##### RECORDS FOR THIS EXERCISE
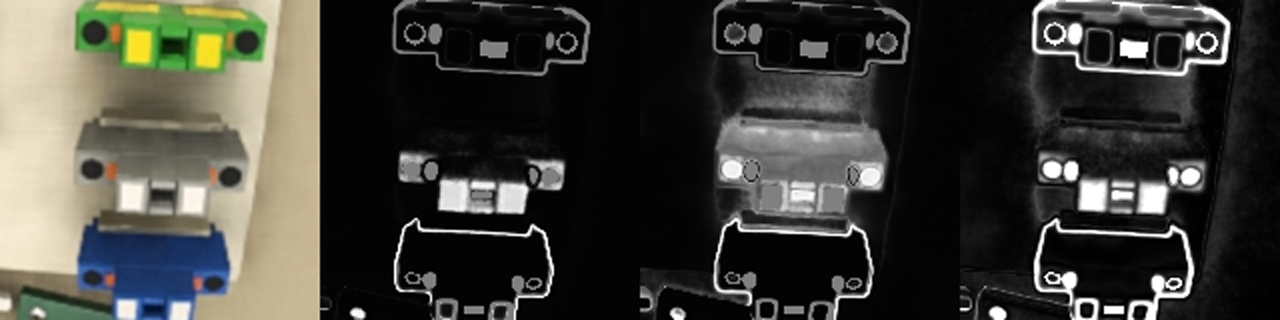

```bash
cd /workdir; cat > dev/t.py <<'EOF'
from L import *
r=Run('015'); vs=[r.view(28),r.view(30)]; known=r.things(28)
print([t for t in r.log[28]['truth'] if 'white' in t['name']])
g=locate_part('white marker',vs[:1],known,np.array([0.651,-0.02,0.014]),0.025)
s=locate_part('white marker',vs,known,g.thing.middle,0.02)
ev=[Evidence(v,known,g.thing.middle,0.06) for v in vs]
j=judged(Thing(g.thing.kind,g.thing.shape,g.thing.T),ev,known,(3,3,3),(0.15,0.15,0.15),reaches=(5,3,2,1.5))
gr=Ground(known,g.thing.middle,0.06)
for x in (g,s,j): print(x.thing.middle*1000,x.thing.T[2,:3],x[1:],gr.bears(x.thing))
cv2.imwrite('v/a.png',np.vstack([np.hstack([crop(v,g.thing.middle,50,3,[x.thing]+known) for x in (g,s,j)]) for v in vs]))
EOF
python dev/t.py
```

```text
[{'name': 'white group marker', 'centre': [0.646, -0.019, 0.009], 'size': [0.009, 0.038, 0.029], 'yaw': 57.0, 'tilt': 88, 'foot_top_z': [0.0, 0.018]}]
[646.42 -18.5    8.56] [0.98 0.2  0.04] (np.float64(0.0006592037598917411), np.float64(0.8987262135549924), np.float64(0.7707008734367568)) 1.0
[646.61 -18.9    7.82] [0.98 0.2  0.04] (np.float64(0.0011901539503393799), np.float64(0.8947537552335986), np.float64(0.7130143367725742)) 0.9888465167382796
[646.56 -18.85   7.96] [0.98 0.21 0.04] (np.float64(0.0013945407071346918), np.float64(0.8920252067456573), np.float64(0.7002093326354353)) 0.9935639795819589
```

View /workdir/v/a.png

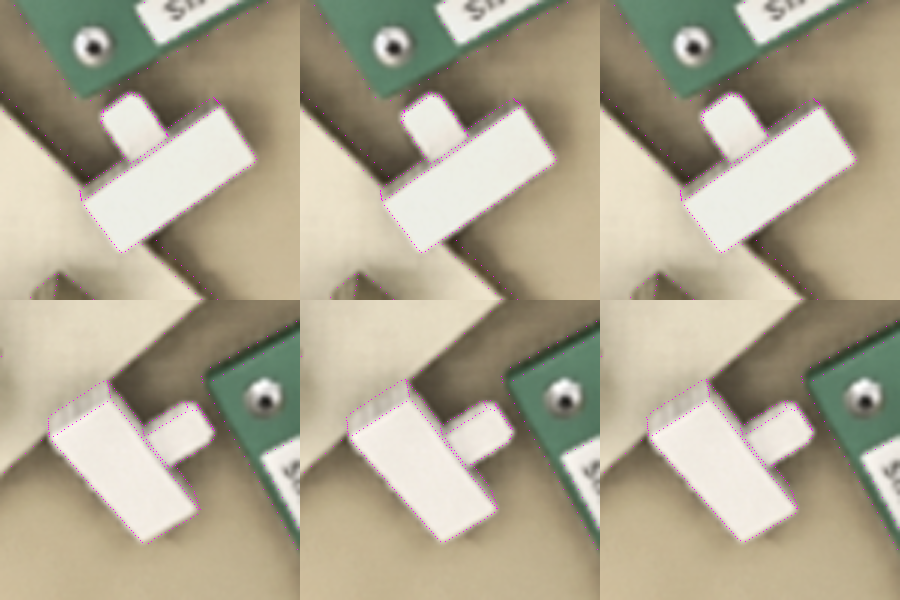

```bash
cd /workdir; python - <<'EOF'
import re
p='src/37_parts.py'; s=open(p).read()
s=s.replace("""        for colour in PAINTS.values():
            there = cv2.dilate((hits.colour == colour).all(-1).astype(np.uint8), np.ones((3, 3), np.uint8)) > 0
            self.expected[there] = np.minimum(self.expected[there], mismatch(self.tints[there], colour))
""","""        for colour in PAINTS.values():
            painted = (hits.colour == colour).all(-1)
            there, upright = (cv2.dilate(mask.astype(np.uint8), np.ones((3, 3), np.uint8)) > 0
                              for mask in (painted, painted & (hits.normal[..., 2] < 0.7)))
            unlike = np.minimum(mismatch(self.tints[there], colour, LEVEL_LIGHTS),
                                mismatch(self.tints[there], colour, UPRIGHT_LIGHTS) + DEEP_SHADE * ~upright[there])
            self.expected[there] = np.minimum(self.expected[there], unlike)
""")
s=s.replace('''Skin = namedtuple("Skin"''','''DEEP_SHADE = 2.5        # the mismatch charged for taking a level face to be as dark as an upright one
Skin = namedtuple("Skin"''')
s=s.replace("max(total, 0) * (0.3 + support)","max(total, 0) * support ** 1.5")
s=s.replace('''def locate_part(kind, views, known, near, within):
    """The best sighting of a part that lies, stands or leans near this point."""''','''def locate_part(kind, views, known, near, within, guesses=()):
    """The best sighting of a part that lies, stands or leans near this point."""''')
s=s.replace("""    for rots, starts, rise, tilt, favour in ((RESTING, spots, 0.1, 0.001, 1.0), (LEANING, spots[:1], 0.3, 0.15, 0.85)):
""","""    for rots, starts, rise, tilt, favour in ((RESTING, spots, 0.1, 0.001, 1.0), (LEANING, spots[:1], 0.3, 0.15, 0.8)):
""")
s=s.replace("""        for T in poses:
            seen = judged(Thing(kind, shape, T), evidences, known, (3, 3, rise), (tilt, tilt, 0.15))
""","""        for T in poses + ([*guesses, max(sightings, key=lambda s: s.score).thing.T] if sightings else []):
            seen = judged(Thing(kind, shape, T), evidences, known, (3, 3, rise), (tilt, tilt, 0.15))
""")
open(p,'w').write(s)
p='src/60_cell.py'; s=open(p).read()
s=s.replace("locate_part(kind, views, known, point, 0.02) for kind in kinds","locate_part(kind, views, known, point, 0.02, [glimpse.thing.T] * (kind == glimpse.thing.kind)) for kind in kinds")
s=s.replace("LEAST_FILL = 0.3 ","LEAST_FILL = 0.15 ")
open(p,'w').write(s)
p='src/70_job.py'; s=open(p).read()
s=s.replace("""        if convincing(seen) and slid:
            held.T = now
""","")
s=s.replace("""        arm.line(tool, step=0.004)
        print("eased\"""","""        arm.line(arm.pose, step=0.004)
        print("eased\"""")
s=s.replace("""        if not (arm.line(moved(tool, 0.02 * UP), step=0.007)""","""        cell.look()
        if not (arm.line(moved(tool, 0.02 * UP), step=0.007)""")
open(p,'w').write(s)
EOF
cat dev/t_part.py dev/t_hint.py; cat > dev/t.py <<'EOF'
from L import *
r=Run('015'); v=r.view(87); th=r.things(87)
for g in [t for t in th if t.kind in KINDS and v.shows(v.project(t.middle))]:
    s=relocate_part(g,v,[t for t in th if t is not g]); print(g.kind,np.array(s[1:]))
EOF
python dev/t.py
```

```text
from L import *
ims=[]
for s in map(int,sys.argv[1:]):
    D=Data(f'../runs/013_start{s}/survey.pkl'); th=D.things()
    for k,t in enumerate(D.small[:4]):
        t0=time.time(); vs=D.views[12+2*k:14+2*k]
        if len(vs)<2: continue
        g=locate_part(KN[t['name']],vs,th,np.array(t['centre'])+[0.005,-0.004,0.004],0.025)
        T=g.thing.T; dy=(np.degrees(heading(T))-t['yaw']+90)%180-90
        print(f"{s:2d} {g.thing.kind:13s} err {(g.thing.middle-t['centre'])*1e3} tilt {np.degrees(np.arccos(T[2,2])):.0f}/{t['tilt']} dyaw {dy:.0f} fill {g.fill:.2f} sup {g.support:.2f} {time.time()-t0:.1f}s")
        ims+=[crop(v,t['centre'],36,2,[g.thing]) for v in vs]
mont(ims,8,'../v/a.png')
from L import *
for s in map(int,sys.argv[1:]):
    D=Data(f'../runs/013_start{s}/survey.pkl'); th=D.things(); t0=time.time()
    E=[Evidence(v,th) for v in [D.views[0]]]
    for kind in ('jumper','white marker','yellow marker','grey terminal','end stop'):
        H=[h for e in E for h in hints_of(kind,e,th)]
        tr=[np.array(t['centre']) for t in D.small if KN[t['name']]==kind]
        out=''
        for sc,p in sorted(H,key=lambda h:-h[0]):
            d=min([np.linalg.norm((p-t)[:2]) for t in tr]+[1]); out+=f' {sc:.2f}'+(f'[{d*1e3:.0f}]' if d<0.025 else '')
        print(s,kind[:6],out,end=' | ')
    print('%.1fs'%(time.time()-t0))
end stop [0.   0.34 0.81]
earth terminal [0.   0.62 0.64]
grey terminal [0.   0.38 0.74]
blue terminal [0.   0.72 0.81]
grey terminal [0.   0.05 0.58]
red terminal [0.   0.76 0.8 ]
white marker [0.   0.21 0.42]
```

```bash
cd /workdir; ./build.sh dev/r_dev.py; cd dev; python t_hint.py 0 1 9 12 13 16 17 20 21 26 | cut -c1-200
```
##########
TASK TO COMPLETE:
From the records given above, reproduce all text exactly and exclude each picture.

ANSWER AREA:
```bash
cd /workdir; cat > dev/t.py <<'EOF'
from L import *
r=Run('015'); vs=[r.view(28),r.view(30)]; known=r.things(28)
print([t for t in r.log[28]['truth'] if 'white' in t['name']])
g=locate_part('white marker',vs[:1],known,np.array([0.651,-0.02,0.014]),0.025)
s=locate_part('white marker',vs,known,g.thing.middle,0.02)
ev=[Evidence(v,known,g.thing.middle,0.06) for v in vs]
j=judged(Thing(g.thing.kind,g.thing.shape,g.thing.T),ev,known,(3,3,3),(0.15,0.15,0.15),reaches=(5,3,2,1.5))
gr=Ground(known,g.thing.middle,0.06)
for x in (g,s,j): print(x.thing.middle*1000,x.thing.T[2,:3],x[1:],gr.bears(x.thing))
cv2.imwrite('v/a.png',np.vstack([np.hstack([crop(v,g.thing.middle,50,3,[x.thing]+known) for x in (g,s,j)]) for v in vs]))
EOF
python dev/t.py
```

```text
[{'name': 'white group marker', 'centre': [0.646, -0.019, 0.009], 'size': [0.009, 0.038, 0.029], 'yaw': 57.0, 'tilt': 88, 'foot_top_z': [0.0, 0.018]}]
[646.42 -18.5    8.56] [0.98 0.2  0.04] (np.float64(0.0006592037598917411), np.float64(0.8987262135549924), np.float64(0.7707008734367568)) 1.0
[646.61 -18.9    7.82] [0.98 0.2  0.04] (np.float64(0.0011901539503393799), np.float64(0.8947537552335986), np.float64(0.7130143367725742)) 0.9888465167382796
[646.56 -18.85   7.96] [0.98 0.21 0.04] (np.float64(0.0013945407071346918), np.float64(0.8920252067456573), np.float64(0.7002093326354353)) 0.9935639795819589
```

View /workdir/v/a.png


```bash
cd /workdir; python - <<'EOF'
import re
p='src/37_parts.py'; s=open(p).read()
s=s.replace("""        for colour in PAINTS.values():
            there = cv2.dilate((hits.colour == colour).all(-1).astype(np.uint8), np.ones((3, 3), np.uint8)) > 0
            self.expected[there] = np.minimum(self.expected[there], mismatch(self.tints[there], colour))
""","""        for colour in PAINTS.values():
            painted = (hits.colour == colour).all(-1)
            there, upright = (cv2.dilate(mask.astype(np.uint8), np.ones((3, 3), np.uint8)) > 0
                              for mask in (painted, painted & (hits.normal[..., 2] < 0.7)))
            unlike = np.minimum(mismatch(self.tints[there], colour, LEVEL_LIGHTS),
                                mismatch(self.tints[there], colour, UPRIGHT_LIGHTS) + DEEP_SHADE * ~upright[there])
            self.expected[there] = np.minimum(self.expected[there], unlike)
""")
s=s.replace('''Skin = namedtuple("Skin"''','''DEEP_SHADE = 2.5        # the mismatch charged for taking a level face to be as dark as an upright one
Skin = namedtuple("Skin"''')
s=s.replace("max(total, 0) * (0.3 + support)","max(total, 0) * support ** 1.5")
s=s.replace('''def locate_part(kind, views, known, near, within):
    """The best sighting of a part that lies, stands or leans near this point."""''','''def locate_part(kind, views, known, near, within, guesses=()):
    """The best sighting of a part that lies, stands or leans near this point."""''')
s=s.replace("""    for rots, starts, rise, tilt, favour in ((RESTING, spots, 0.1, 0.001, 1.0), (LEANING, spots[:1], 0.3, 0.15, 0.85)):
""","""    for rots, starts, rise, tilt, favour in ((RESTING, spots, 0.1, 0.001, 1.0), (LEANING, spots[:1], 0.3, 0.15, 0.8)):
""")
s=s.replace("""        for T in poses:
            seen = judged(Thing(kind, shape, T), evidences, known, (3, 3, rise), (tilt, tilt, 0.15))
""","""        for T in poses + ([*guesses, max(sightings, key=lambda s: s.score).thing.T] if sightings else []):
            seen = judged(Thing(kind, shape, T), evidences, known, (3, 3, rise), (tilt, tilt, 0.15))
""")
open(p,'w').write(s)
p='src/60_cell.py'; s=open(p).read()
s=s.replace("locate_part(kind, views, known, point, 0.02) for kind in kinds","locate_part(kind, views, known, point, 0.02, [glimpse.thing.T] * (kind == glimpse.thing.kind)) for kind in kinds")
s=s.replace("LEAST_FILL = 0.3 ","LEAST_FILL = 0.15 ")
open(p,'w').write(s)
p='src/70_job.py'; s=open(p).read()
s=s.replace("""        if convincing(seen) and slid:
            held.T = now
""","")
s=s.replace("""        arm.line(tool, step=0.004)
        print("eased\"""","""        arm.line(arm.pose, step=0.004)
        print("eased\"""")
s=s.replace("""        if not (arm.line(moved(tool, 0.02 * UP), step=0.007)""","""        cell.look()
        if not (arm.line(moved(tool, 0.02 * UP), step=0.007)""")
open(p,'w').write(s)
EOF
cat dev/t_part.py dev/t_hint.py; cat > dev/t.py <<'EOF'
from L import *
r=Run('015'); v=r.view(87); th=r.things(87)
for g in [t for t in th if t.kind in KINDS and v.shows(v.project(t.middle))]:
    s=relocate_part(g,v,[t for t in th if t is not g]); print(g.kind,np.array(s[1:]))
EOF
python dev/t.py
```

```text
from L import *
ims=[]
for s in map(int,sys.argv[1:]):
    D=Data(f'../runs/013_start{s}/survey.pkl'); th=D.things()
    for k,t in enumerate(D.small[:4]):
        t0=time.time(); vs=D.views[12+2*k:14+2*k]
        if len(vs)<2: continue
        g=locate_part(KN[t['name']],vs,th,np.array(t['centre'])+[0.005,-0.004,0.004],0.025)
        T=g.thing.T; dy=(np.degrees(heading(T))-t['yaw']+90)%180-90
        print(f"{s:2d} {g.thing.kind:13s} err {(g.thing.middle-t['centre'])*1e3} tilt {np.degrees(np.arccos(T[2,2])):.0f}/{t['tilt']} dyaw {dy:.0f} fill {g.fill:.2f} sup {g.support:.2f} {time.time()-t0:.1f}s")
        ims+=[crop(v,t['centre'],36,2,[g.thing]) for v in vs]
mont(ims,8,'../v/a.png')
from L import *
for s in map(int,sys.argv[1:]):
    D=Data(f'../runs/013_start{s}/survey.pkl'); th=D.things(); t0=time.time()
    E=[Evidence(v,th) for v in [D.views[0]]]
    for kind in ('jumper','white marker','yellow marker','grey terminal','end stop'):
        H=[h for e in E for h in hints_of(kind,e,th)]
        tr=[np.array(t['centre']) for t in D.small if KN[t['name']]==kind]
        out=''
        for sc,p in sorted(H,key=lambda h:-h[0]):
            d=min([np.linalg.norm((p-t)[:2]) for t in tr]+[1]); out+=f' {sc:.2f}'+(f'[{d*1e3:.0f}]' if d<0.025 else '')
        print(s,kind[:6],out,end=' | ')
    print('%.1fs'%(time.time()-t0))
end stop [0.   0.34 0.81]
earth terminal [0.   0.62 0.64]
grey terminal [0.   0.38 0.74]
blue terminal [0.   0.72 0.81]
grey terminal [0.   0.05 0.58]
red terminal [0.   0.76 0.8 ]
white marker [0.   0.21 0.42]
```

```bash
cd /workdir; ./build.sh dev/r_dev.py; cd dev; python t_hint.py 0 1 9 12 13 16 17 20 21 26 | cut -c1-200
```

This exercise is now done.